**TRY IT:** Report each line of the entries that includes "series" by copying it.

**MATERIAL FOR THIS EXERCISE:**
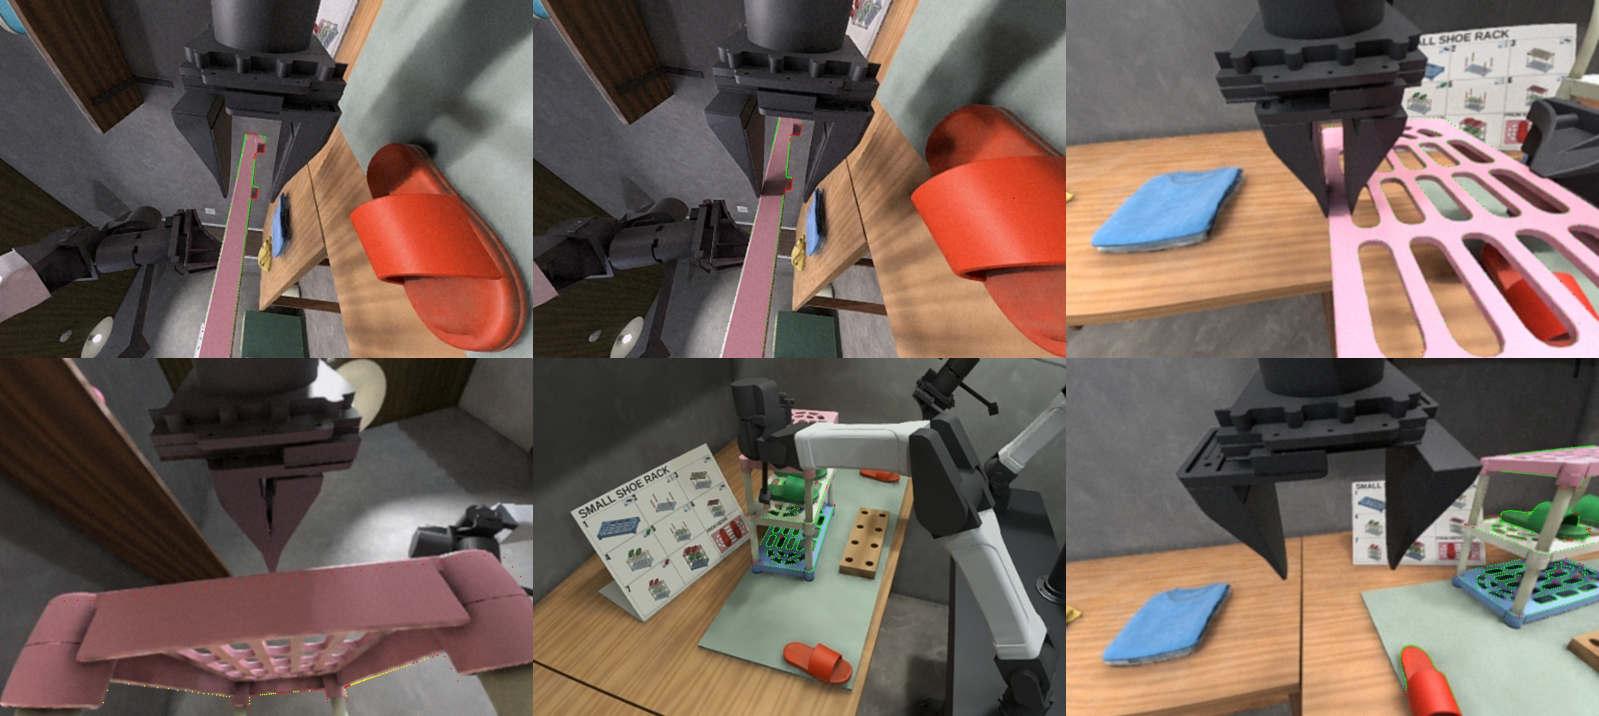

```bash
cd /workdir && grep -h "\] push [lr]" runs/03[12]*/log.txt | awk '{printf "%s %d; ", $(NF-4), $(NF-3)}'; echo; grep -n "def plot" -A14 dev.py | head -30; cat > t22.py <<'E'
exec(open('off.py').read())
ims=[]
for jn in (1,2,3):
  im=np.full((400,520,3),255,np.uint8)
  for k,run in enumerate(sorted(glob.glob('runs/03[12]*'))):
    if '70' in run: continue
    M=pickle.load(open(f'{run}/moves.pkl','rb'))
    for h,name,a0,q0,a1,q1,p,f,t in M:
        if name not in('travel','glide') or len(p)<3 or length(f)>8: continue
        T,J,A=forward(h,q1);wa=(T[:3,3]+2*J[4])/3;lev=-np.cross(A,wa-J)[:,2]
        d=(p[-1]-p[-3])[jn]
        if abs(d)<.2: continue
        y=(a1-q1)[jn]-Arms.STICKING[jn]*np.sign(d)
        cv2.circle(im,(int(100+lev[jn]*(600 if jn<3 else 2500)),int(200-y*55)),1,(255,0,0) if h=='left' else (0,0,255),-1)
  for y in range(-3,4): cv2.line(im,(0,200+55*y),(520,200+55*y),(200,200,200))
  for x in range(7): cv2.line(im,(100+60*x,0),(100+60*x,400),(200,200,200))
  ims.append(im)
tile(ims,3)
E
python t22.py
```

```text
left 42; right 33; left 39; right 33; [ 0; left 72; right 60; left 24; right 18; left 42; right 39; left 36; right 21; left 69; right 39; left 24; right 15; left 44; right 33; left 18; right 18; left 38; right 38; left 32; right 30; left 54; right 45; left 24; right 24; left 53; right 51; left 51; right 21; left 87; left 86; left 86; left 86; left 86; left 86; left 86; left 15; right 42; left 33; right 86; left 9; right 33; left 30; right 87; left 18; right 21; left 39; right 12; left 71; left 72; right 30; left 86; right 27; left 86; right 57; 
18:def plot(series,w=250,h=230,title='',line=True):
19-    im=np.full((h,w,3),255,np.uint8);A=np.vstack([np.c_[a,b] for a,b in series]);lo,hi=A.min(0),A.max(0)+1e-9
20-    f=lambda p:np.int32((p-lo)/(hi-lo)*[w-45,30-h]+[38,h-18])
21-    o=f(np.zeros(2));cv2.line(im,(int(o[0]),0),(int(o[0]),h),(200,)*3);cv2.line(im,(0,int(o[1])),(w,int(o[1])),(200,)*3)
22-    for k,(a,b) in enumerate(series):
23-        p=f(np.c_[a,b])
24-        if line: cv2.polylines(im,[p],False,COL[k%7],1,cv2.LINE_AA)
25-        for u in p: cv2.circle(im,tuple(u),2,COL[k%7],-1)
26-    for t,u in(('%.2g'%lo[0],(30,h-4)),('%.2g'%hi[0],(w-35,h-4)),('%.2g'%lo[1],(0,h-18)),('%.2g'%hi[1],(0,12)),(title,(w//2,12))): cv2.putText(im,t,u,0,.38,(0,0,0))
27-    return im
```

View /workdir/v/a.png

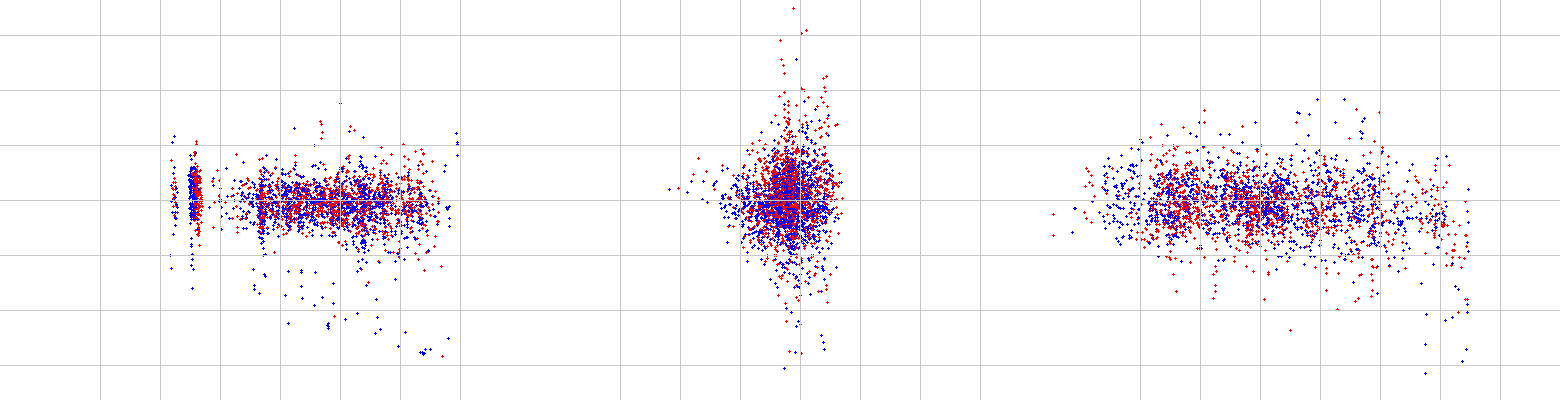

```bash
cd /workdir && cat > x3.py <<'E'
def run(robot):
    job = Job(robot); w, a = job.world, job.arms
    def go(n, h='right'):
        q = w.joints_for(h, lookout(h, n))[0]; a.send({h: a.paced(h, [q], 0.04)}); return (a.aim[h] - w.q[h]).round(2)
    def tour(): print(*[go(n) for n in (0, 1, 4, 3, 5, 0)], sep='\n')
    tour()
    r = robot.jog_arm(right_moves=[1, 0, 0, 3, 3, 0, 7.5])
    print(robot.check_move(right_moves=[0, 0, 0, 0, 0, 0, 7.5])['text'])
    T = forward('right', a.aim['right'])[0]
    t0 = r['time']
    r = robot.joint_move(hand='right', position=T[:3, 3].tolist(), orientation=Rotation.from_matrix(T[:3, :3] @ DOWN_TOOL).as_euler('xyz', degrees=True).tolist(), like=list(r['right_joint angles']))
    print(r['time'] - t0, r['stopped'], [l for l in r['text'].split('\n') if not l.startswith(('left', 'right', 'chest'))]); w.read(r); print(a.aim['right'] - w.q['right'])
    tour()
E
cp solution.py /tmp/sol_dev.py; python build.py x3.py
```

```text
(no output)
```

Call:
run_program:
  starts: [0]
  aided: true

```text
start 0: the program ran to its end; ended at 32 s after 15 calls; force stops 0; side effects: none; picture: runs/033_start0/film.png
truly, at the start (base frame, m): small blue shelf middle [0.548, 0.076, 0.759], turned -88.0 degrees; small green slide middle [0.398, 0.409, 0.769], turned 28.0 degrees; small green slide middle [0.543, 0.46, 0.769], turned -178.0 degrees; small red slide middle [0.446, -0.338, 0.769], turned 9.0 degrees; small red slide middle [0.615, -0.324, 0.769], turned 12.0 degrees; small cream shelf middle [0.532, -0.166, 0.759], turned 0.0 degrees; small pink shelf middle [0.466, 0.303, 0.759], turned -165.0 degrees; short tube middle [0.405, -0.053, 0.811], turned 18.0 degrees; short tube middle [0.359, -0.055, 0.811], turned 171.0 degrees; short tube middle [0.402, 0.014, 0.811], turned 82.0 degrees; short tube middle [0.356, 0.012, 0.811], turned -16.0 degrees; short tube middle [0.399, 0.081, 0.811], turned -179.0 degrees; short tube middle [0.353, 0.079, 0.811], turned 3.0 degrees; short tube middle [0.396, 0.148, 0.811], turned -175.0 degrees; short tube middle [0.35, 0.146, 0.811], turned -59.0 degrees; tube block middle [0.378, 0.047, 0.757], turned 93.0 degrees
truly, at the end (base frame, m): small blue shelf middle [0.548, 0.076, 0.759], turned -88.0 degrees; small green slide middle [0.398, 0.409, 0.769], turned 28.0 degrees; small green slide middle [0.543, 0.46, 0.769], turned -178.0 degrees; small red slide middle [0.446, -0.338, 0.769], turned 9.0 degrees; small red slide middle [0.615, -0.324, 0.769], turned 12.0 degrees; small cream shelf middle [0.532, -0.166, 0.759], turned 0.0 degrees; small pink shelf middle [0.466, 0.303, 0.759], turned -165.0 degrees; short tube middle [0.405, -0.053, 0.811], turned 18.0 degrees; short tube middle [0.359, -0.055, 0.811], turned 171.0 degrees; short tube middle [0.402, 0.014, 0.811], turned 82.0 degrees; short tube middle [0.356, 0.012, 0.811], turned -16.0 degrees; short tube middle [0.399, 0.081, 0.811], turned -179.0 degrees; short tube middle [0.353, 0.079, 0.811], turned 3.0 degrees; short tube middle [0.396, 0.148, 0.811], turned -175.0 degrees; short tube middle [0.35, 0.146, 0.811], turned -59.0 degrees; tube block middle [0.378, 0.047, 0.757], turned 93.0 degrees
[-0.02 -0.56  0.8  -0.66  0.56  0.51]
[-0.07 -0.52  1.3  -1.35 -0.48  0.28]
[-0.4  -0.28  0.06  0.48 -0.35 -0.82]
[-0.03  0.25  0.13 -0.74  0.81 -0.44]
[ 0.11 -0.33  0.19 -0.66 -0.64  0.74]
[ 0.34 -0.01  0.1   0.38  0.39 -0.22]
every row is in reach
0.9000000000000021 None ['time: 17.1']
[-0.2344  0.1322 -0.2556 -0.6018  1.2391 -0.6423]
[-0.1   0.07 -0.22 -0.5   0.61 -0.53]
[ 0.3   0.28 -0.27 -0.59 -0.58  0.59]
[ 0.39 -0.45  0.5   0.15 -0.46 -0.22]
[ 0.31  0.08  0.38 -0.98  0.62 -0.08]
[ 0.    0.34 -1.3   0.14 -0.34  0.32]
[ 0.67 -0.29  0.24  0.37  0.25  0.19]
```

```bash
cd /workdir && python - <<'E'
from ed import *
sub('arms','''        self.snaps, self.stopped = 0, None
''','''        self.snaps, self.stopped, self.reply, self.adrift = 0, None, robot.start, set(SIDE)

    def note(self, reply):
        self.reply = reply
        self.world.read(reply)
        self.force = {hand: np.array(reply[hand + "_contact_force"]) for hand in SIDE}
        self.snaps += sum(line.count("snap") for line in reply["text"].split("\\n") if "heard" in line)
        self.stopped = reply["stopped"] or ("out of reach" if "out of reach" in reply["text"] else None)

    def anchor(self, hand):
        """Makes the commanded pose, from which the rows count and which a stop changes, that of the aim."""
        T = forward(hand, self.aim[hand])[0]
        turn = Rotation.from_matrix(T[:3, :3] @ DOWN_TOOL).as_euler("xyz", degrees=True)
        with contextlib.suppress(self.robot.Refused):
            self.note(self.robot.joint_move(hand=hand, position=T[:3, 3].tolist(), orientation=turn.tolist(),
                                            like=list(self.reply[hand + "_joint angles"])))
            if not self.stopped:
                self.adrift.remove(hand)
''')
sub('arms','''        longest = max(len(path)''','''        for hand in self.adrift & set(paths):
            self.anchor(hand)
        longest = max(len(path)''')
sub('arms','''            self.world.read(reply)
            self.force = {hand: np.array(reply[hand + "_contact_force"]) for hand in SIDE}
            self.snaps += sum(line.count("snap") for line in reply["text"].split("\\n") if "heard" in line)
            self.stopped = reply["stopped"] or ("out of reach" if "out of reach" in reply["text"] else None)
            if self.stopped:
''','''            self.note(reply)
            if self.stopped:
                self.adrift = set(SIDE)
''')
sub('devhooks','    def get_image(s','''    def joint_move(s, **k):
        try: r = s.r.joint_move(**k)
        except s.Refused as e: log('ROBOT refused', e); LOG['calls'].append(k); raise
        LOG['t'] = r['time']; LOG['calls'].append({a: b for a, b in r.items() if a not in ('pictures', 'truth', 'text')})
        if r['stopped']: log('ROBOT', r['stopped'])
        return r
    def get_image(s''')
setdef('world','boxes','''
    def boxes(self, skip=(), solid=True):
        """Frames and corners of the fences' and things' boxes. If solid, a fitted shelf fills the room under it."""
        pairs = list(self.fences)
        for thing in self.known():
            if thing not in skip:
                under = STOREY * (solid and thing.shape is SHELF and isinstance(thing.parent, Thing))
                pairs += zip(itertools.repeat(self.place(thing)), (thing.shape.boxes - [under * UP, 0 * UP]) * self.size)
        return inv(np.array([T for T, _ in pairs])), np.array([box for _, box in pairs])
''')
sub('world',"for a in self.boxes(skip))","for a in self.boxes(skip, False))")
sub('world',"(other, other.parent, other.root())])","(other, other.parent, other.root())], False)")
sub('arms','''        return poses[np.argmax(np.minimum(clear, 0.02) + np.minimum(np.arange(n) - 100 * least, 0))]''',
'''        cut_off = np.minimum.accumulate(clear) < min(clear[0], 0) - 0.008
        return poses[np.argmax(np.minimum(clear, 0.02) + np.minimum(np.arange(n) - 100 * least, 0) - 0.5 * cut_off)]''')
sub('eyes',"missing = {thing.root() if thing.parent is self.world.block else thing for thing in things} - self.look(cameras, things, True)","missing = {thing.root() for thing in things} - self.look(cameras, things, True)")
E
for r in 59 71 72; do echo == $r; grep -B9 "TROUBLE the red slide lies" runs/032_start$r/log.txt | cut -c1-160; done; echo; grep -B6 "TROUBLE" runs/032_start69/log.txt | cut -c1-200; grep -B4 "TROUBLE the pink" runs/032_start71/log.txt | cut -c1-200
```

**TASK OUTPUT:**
18:def plot(series,w=250,h=230,title='',line=True):
19-    im=np.full((h,w,3),255,np.uint8);A=np.vstack([np.c_[a,b] for a,b in series]);lo,hi=A.min(0),A.max(0)+1e-9
22-    for k,(a,b) in enumerate(series):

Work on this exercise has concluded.